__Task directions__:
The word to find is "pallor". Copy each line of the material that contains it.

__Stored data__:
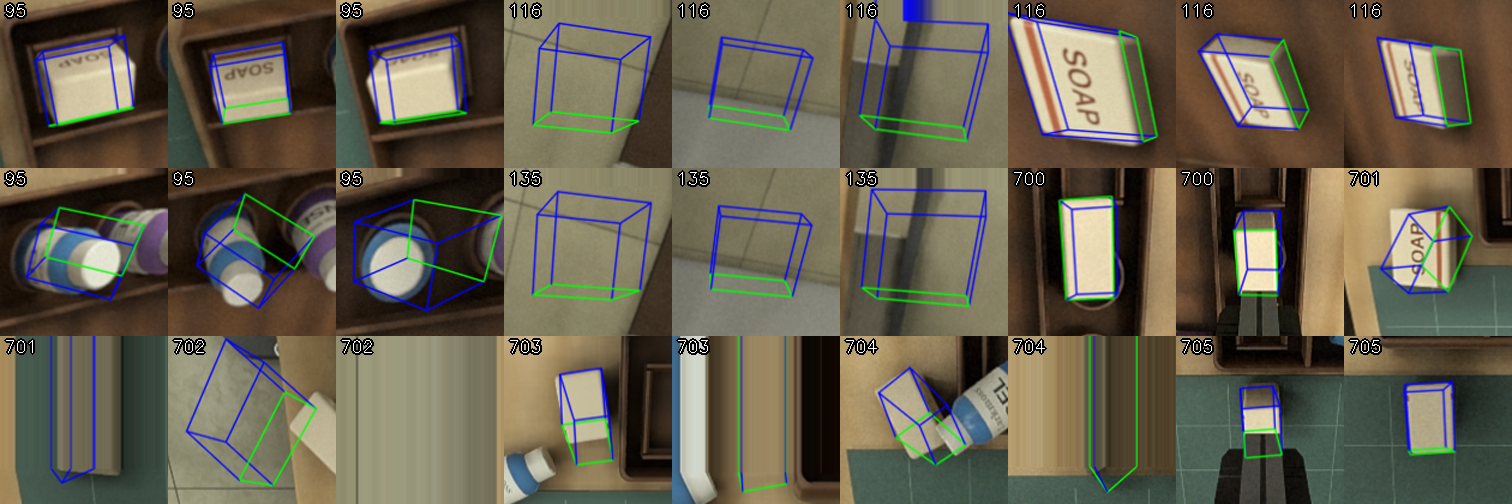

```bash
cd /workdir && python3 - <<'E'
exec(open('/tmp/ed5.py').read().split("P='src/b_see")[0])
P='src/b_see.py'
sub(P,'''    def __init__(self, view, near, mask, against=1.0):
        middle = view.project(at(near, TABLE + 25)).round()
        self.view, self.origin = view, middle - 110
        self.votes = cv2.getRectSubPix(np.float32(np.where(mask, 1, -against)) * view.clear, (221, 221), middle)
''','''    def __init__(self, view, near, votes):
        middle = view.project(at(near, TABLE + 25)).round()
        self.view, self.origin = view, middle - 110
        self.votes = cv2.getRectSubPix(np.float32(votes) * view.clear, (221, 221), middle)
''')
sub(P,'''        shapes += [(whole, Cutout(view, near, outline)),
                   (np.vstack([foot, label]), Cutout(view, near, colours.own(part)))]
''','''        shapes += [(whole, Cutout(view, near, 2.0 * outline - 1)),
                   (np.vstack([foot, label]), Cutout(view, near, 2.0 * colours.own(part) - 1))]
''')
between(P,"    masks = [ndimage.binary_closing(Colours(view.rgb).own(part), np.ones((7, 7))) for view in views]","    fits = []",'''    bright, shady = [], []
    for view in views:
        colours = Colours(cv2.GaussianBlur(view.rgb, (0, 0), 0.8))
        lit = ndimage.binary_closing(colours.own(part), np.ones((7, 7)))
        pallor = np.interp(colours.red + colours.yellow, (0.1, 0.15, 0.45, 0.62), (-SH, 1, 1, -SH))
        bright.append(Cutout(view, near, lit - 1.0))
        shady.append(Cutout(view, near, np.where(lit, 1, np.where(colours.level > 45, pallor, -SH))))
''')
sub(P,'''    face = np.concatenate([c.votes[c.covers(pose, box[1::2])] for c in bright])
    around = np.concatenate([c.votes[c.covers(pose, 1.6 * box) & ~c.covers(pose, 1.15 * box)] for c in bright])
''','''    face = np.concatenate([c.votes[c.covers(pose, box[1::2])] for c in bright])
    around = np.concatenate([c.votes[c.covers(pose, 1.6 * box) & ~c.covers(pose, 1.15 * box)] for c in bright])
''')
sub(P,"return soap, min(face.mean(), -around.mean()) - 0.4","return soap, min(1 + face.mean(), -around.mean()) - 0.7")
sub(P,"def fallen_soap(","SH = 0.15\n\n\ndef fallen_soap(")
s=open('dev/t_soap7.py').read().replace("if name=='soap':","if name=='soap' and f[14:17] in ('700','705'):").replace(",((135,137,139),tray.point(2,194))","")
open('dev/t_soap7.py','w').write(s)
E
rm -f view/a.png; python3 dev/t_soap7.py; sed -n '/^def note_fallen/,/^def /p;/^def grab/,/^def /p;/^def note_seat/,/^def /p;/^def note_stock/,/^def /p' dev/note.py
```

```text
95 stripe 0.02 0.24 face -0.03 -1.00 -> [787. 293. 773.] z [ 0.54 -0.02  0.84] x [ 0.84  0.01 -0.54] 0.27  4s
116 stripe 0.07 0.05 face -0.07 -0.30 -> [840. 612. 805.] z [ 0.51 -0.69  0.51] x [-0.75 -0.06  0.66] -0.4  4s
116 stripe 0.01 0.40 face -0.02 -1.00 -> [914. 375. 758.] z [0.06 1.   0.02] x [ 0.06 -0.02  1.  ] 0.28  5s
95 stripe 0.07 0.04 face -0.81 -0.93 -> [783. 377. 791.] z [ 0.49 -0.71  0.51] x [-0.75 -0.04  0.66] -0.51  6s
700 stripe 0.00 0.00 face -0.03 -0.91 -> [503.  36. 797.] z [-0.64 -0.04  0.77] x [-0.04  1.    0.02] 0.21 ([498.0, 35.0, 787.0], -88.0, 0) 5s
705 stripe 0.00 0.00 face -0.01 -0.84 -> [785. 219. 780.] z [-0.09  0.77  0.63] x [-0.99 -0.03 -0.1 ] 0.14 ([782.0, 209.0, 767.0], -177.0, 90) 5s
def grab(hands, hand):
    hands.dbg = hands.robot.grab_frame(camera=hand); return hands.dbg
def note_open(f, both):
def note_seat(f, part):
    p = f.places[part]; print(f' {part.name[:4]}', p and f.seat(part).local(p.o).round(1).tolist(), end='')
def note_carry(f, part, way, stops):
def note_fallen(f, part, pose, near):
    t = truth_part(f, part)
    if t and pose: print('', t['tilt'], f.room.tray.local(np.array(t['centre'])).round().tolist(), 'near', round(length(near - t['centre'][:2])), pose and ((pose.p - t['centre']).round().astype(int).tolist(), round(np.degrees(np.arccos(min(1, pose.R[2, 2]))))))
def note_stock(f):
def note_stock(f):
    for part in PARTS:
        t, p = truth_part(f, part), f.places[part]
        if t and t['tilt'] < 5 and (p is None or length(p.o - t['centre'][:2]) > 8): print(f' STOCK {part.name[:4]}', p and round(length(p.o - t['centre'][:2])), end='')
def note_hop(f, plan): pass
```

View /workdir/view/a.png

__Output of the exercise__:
        pallor = np.interp(colours.red + colours.yellow, (0.1, 0.15, 0.45, 0.62), (-SH, 1, 1, -SH))
        shady.append(Cutout(view, near, np.where(lit, 1, np.where(colours.level > 45, pallor, -SH))))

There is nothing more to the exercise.